The recently announced deal in the New Hampshire Senate of a “framework” to expand Medicaid is a bad deal for our state’s future. The fundamental problem is not just that the plan implements a key component of Obamacare here, but it continues to build on a profoundly flawed Medicaid program desperately in need of reform.
Medicaid, in its current form, is a bulky, inefficient program that hasn’t kept up with the times. It was created in 1964 and, like most government programs, simply hasn’t evolved as proficiently as other market-driven products. Other than Corvettes, pretty much everything we buy today is better and less expensive than the 1964 counterparts, but Medicaid’s basic identity hasn’t changed, and that’s a real problem.
For starters, Medicaid’s incentives are poorly aligned with the reality of the marketplace.
In 1964, the program was put in place to provide some compensation to doctors and hospitals for those who couldn’t pay their bills. However, these same providers quickly viewed this new government program as a new payer. While states assumed that providers would be happy to get something for what had been charity care, the low reimbursement rates meant that many doctors would take Medicaid patients and hospitals would rapidly shuttle out Medicaid patients to make room for higher-paying customers.
That’s why no one should be surprised about the quality of Medicaid care. A study of Medicaid expansion in Oregon shows that Medicaid patients fare no better on health outcomes than the uninsured. Even more damning is a University of Virginia study that shows that Medicaid patients are 13 percent more likely to suffer serious negative outcomes as a result of surgery than the uninsured and 97 percent more likely than those on private insurance.
What keeps many from using the emergency room for routine medical issues is the high copayments that private insurance charges. Under Medicaid, though, states are not allowed to charge more than minuscule copays, which explains why a recent Harvard-MIT study showed that Medicaid patients increase their emergency room use by 40 percent over the uninsured.
The free market knows that incentives matter, and Medicaid shows us glaring examples of that, and why it should not be a model any state should follow.
There is a better way to care for the truly poor of the state than Medicaid expansion.
In 2008, I worked with Rhode Island on what remains the most innovative Medicaid waiver that the federal government has ever granted. The waiver did not expand Medicaid, but allowed the state unprecedented flexibility to manage its program — for example, spending more on community care rather than expensive nursing home care. As a result, Rhode Island has since reduced Medicaid spending by more than $2 billion.

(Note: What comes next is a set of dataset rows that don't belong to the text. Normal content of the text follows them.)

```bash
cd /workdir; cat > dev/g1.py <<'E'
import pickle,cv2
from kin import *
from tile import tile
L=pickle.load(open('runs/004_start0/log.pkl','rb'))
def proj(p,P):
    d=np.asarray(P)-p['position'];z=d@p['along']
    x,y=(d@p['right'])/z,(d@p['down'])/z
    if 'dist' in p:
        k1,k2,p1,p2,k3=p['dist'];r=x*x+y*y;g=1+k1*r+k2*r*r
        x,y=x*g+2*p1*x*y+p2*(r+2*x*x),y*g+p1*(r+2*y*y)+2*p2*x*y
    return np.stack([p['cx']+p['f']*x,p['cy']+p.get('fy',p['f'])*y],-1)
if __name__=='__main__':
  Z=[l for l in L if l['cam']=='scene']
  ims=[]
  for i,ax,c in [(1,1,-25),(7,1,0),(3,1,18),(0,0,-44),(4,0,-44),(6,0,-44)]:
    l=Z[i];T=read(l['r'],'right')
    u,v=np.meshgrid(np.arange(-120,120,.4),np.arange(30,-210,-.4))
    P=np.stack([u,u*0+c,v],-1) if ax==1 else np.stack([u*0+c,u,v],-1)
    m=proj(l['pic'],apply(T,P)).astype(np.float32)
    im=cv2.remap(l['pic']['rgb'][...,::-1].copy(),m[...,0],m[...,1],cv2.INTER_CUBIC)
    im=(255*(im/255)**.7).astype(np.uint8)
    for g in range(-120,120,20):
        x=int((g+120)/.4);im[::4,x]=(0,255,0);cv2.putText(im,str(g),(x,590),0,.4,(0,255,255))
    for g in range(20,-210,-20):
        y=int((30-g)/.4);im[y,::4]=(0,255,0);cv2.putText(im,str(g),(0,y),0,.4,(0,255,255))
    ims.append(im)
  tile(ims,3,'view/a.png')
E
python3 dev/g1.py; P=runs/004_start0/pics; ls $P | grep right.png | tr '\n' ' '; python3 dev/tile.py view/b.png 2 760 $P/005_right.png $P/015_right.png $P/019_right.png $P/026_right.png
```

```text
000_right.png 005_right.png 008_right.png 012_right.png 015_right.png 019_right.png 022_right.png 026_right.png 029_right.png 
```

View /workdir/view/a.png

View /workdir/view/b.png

Instead of trying to force the state to implement an outdated, expensive expansion of Medicaid that would force tens of thousands of New Hampshire residents on a program that may lower their quality of care, the state should use this opportunity to begin negotiations on a Medicaid waiver that would transform a broken program to one that could evolve with a changing health care landscape. Not only would this save considerable taxpayer money, but it would deliver higher quality outcomes for those involved.
The start of this effort is to send a clear and unequivocal announcement to the federal government that New Hampshire will not participate in Medicaid expansion under Obamacare. That is the only way that state leaders can gain leverage with a federal government that is focused on implementing President Obama’s signature policy initiative. Taking federal Obamacare funds means that we will need to continue with a broken, ineffective Medicaid program.
Then, the state must make clear that the only way in which New Hampshire will work with the federal government to offer coverage to the able-bodied adults that are covered under Obamacare is if the Obama administration is willing to give us the flexibility to find savings in Medicaid and use those funds to provide coverage for the 22,000 residents who could gain coverage in the process. Without this pressure, there is no way the federal government will back off its plans to bring a Washington solution to the Granite State.
The solution to our health care problems is not in more government, it is in bringing real innovation to a 1960s era program. It’s worked elsewhere, it can work here.
John Stephen of Manchester is the former state commissioner of health and human services and 2010 Republican nominee for governor. He is the managing partner of the Stephen Group, a health care and government solutions firm.